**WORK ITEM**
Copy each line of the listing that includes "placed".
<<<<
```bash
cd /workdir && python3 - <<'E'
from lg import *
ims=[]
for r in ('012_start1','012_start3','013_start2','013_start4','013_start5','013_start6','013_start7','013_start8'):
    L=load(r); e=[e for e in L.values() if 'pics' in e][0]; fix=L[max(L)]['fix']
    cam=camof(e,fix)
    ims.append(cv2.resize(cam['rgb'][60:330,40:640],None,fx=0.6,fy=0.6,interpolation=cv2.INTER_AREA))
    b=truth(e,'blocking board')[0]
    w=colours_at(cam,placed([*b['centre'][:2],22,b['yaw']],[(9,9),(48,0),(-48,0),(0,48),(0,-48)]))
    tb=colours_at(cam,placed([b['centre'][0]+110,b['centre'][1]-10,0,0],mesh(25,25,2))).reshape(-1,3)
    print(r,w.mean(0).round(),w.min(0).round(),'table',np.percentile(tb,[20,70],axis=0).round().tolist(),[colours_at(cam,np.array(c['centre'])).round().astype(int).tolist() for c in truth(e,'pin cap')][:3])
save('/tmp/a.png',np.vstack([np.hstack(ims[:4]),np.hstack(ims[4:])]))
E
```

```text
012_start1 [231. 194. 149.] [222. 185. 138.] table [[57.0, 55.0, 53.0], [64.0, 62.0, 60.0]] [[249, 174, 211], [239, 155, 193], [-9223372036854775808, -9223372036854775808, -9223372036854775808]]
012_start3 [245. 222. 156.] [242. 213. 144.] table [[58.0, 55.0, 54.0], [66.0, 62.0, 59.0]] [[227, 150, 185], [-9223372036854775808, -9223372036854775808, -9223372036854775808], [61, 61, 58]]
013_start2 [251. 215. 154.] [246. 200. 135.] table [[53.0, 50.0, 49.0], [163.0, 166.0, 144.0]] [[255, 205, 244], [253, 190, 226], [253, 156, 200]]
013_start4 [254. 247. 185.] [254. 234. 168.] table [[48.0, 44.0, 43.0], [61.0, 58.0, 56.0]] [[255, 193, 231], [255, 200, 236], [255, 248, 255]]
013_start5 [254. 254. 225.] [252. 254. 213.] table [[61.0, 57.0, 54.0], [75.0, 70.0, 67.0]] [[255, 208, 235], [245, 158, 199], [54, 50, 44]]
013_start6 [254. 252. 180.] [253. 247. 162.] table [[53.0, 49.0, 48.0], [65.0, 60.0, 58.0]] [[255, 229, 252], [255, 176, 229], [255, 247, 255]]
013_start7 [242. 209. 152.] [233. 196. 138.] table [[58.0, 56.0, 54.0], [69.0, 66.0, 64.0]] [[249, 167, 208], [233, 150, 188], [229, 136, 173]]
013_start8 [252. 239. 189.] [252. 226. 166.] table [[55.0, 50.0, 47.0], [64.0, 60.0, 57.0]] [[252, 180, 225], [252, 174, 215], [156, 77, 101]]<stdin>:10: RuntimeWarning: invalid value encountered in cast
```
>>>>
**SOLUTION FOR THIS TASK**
    w=colours_at(cam,placed([*b['centre'][:2],22,b['yaw']],[(9,9),(48,0),(-48,0),(0,48),(0,-48)]))
    tb=colours_at(cam,placed([b['centre'][0]+110,b['centre'][1]-10,0,0],mesh(25,25,2))).reshape(-1,3)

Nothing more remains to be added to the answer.